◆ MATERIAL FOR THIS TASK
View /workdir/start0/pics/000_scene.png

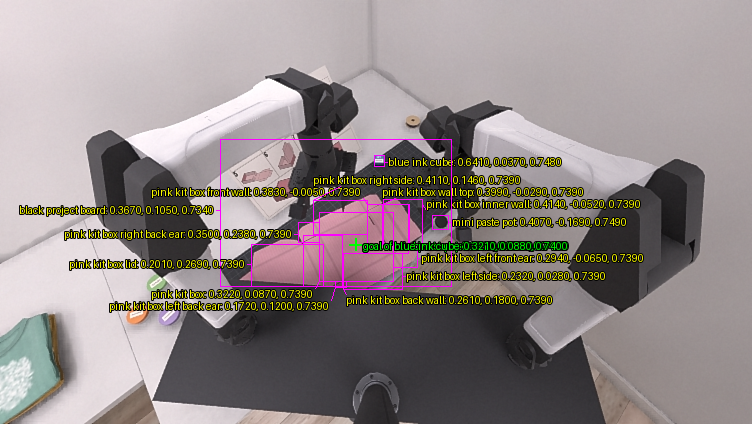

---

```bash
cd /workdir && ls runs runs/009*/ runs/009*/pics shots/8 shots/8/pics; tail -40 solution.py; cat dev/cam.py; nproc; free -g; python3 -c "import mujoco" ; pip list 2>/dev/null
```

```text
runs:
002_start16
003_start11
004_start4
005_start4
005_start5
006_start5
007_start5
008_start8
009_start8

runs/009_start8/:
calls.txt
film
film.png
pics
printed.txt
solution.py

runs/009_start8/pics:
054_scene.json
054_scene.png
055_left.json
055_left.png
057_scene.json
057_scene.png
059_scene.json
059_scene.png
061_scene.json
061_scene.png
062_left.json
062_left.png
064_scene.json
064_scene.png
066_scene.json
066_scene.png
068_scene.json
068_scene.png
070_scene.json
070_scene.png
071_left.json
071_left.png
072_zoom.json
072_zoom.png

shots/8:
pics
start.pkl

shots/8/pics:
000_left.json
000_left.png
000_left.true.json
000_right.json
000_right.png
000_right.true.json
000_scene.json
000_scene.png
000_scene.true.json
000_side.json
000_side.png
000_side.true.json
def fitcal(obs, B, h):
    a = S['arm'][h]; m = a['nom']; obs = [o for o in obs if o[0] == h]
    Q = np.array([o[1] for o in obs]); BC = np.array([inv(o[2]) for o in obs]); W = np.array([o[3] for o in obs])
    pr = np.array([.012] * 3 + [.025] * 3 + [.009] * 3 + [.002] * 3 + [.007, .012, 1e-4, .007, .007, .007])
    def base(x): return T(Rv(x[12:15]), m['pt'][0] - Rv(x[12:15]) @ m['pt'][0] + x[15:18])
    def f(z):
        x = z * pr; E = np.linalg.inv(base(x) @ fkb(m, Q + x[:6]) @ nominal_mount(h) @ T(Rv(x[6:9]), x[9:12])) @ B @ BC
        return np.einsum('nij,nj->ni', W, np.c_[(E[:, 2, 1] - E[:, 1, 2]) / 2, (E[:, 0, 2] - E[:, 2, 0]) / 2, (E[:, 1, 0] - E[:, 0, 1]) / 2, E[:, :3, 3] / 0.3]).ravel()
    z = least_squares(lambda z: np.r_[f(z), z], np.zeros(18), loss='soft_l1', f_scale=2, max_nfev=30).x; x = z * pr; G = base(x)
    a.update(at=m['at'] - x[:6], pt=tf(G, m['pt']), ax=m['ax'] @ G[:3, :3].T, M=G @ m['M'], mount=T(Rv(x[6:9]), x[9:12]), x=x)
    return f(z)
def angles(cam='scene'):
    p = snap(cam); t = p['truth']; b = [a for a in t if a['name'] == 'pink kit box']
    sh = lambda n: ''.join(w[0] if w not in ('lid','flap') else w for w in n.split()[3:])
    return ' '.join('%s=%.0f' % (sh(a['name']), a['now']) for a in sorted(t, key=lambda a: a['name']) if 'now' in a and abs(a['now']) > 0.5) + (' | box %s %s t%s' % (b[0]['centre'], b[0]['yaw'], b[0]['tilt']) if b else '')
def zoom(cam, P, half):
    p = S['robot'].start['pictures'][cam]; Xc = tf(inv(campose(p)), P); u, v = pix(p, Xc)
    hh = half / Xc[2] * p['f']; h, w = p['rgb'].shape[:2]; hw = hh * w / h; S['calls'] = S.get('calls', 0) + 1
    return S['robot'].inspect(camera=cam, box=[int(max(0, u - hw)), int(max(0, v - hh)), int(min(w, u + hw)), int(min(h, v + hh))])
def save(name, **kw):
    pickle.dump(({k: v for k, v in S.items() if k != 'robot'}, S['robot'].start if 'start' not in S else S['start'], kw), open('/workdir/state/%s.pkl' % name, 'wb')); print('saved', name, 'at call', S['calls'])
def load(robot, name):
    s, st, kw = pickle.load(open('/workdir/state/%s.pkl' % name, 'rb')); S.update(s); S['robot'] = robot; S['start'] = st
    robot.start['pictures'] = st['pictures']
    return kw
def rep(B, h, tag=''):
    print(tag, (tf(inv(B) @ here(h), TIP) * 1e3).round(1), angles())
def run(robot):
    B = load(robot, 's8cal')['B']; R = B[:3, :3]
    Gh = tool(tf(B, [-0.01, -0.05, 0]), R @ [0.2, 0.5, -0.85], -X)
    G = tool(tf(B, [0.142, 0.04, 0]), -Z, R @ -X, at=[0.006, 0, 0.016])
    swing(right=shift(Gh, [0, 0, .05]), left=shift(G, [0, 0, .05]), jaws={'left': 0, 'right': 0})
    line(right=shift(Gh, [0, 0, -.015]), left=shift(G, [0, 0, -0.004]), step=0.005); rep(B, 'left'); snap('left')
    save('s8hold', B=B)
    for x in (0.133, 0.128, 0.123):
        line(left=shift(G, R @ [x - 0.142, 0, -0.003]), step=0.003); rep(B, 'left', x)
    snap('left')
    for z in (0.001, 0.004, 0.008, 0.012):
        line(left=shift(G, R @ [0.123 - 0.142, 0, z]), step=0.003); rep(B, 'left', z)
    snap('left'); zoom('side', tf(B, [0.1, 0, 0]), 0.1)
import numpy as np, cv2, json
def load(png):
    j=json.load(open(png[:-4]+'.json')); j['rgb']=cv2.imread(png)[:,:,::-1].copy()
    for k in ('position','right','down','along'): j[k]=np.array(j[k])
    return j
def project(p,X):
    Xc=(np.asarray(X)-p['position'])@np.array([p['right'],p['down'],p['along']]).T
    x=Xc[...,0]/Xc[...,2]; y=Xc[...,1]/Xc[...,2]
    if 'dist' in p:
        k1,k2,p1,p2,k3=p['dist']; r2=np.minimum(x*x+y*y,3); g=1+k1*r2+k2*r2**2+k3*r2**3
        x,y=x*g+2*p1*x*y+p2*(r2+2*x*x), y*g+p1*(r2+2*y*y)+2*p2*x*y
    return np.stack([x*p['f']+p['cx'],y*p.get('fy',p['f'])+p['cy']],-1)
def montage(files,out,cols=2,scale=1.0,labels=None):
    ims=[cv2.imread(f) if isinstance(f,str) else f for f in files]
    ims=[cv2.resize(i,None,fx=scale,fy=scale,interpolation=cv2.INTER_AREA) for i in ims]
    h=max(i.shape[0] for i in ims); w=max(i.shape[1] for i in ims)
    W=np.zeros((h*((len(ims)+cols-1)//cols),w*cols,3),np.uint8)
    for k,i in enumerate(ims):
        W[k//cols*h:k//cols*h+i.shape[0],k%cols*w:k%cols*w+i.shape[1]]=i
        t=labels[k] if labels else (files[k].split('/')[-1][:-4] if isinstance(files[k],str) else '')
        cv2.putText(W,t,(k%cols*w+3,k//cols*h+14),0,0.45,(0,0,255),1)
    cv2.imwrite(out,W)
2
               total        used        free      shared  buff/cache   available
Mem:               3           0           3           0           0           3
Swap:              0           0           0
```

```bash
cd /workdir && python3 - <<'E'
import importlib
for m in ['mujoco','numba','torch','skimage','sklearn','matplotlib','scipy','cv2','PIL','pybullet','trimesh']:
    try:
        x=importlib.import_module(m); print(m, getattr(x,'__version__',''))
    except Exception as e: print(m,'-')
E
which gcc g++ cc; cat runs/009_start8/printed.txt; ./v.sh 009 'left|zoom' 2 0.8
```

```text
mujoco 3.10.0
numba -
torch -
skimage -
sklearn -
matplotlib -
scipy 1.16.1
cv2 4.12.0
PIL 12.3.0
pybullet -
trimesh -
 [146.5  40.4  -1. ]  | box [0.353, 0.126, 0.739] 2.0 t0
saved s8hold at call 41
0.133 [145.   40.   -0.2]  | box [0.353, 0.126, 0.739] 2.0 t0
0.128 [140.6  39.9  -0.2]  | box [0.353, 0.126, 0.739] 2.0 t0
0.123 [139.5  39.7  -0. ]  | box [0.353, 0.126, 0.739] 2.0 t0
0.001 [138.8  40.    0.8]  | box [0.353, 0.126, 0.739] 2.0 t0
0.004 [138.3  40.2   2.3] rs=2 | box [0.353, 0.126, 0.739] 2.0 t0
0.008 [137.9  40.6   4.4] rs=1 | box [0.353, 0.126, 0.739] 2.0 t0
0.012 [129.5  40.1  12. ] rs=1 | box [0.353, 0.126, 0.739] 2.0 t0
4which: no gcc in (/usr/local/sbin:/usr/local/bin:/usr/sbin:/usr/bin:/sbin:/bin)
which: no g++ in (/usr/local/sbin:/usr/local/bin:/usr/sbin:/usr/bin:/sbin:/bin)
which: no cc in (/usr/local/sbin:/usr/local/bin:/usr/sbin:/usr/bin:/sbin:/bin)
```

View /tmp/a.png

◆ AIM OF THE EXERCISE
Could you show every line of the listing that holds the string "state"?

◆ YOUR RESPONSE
    pickle.dump(({k: v for k, v in S.items() if k != 'robot'}, S['robot'].start if 'start' not in S else S['start'], kw), open('/workdir/state/%s.pkl' % name, 'wb')); print('saved', name, 'at call', S['calls'])
    s, st, kw = pickle.load(open('/workdir/state/%s.pkl' % name, 'rb')); S.update(s); S['robot'] = robot; S['start'] = st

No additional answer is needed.